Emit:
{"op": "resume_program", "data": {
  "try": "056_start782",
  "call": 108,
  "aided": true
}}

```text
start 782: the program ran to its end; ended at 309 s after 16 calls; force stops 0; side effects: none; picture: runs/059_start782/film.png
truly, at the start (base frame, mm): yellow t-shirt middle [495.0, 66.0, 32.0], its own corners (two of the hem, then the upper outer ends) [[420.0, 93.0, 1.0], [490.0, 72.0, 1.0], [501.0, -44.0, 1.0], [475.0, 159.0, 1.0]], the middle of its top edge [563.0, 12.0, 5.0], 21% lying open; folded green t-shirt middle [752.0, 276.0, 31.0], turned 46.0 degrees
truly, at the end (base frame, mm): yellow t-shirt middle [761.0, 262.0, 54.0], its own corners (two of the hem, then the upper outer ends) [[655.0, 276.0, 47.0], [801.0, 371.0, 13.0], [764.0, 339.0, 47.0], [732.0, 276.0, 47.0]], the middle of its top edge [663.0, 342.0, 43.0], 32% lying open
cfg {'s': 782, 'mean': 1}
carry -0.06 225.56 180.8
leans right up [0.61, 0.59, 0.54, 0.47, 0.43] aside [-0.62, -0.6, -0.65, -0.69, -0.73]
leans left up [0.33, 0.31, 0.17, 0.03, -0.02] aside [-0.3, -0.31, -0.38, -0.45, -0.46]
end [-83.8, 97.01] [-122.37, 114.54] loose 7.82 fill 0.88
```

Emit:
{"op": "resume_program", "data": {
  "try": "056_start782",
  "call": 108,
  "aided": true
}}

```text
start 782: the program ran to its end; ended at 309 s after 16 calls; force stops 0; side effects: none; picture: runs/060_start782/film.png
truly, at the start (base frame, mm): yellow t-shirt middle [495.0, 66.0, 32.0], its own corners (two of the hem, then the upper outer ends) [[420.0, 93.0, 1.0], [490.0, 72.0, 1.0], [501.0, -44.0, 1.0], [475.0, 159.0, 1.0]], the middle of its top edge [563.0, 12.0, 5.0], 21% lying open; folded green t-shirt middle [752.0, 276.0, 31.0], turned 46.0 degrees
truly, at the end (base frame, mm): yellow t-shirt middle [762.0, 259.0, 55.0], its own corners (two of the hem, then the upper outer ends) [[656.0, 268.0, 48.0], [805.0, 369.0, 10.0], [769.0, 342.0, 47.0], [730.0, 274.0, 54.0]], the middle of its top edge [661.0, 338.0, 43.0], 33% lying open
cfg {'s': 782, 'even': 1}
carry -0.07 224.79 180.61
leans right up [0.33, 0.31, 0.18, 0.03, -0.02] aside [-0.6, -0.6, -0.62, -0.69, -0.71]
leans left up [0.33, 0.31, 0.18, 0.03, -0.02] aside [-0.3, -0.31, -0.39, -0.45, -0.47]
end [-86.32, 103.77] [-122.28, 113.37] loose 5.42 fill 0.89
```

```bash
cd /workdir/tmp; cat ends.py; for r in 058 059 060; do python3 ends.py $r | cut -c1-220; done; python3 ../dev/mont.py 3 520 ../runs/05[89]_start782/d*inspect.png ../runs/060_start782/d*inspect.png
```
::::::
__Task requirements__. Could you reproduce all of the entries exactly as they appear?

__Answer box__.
Emit:
{"op": "resume_program", "data": {
  "try": "056_start782",
  "call": 108,
  "aided": true
}}

```text
start 782: the program ran to its end; ended at 309 s after 16 calls; force stops 0; side effects: none; picture: runs/059_start782/film.png
truly, at the start (base frame, mm): yellow t-shirt middle [495.0, 66.0, 32.0], its own corners (two of the hem, then the upper outer ends) [[420.0, 93.0, 1.0], [490.0, 72.0, 1.0], [501.0, -44.0, 1.0], [475.0, 159.0, 1.0]], the middle of its top edge [563.0, 12.0, 5.0], 21% lying open; folded green t-shirt middle [752.0, 276.0, 31.0], turned 46.0 degrees
truly, at the end (base frame, mm): yellow t-shirt middle [761.0, 262.0, 54.0], its own corners (two of the hem, then the upper outer ends) [[655.0, 276.0, 47.0], [801.0, 371.0, 13.0], [764.0, 339.0, 47.0], [732.0, 276.0, 47.0]], the middle of its top edge [663.0, 342.0, 43.0], 32% lying open
cfg {'s': 782, 'mean': 1}
carry -0.06 225.56 180.8
leans right up [0.61, 0.59, 0.54, 0.47, 0.43] aside [-0.62, -0.6, -0.65, -0.69, -0.73]
leans left up [0.33, 0.31, 0.17, 0.03, -0.02] aside [-0.3, -0.31, -0.38, -0.45, -0.46]
end [-83.8, 97.01] [-122.37, 114.54] loose 7.82 fill 0.88
```

Emit:
{"op": "resume_program", "data": {
  "try": "056_start782",
  "call": 108,
  "aided": true
}}

```text
start 782: the program ran to its end; ended at 309 s after 16 calls; force stops 0; side effects: none; picture: runs/060_start782/film.png
truly, at the start (base frame, mm): yellow t-shirt middle [495.0, 66.0, 32.0], its own corners (two of the hem, then the upper outer ends) [[420.0, 93.0, 1.0], [490.0, 72.0, 1.0], [501.0, -44.0, 1.0], [475.0, 159.0, 1.0]], the middle of its top edge [563.0, 12.0, 5.0], 21% lying open; folded green t-shirt middle [752.0, 276.0, 31.0], turned 46.0 degrees
truly, at the end (base frame, mm): yellow t-shirt middle [762.0, 259.0, 55.0], its own corners (two of the hem, then the upper outer ends) [[656.0, 268.0, 48.0], [805.0, 369.0, 10.0], [769.0, 342.0, 47.0], [730.0, 274.0, 54.0]], the middle of its top edge [661.0, 338.0, 43.0], 33% lying open
cfg {'s': 782, 'even': 1}
carry -0.07 224.79 180.61
leans right up [0.33, 0.31, 0.18, 0.03, -0.02] aside [-0.6, -0.6, -0.62, -0.69, -0.71]
leans left up [0.33, 0.31, 0.18, 0.03, -0.02] aside [-0.3, -0.31, -0.39, -0.45, -0.47]
end [-86.32, 103.77] [-122.28, 113.37] loose 5.42 fill 0.89
```

```bash
cd /workdir/tmp; cat ends.py; for r in 058 059 060; do python3 ends.py $r | cut -c1-220; done; python3 ../dev/mont.py 3 520 ../runs/05[89]_start782/d*inspect.png ../runs/060_start782/d*inspect.png
```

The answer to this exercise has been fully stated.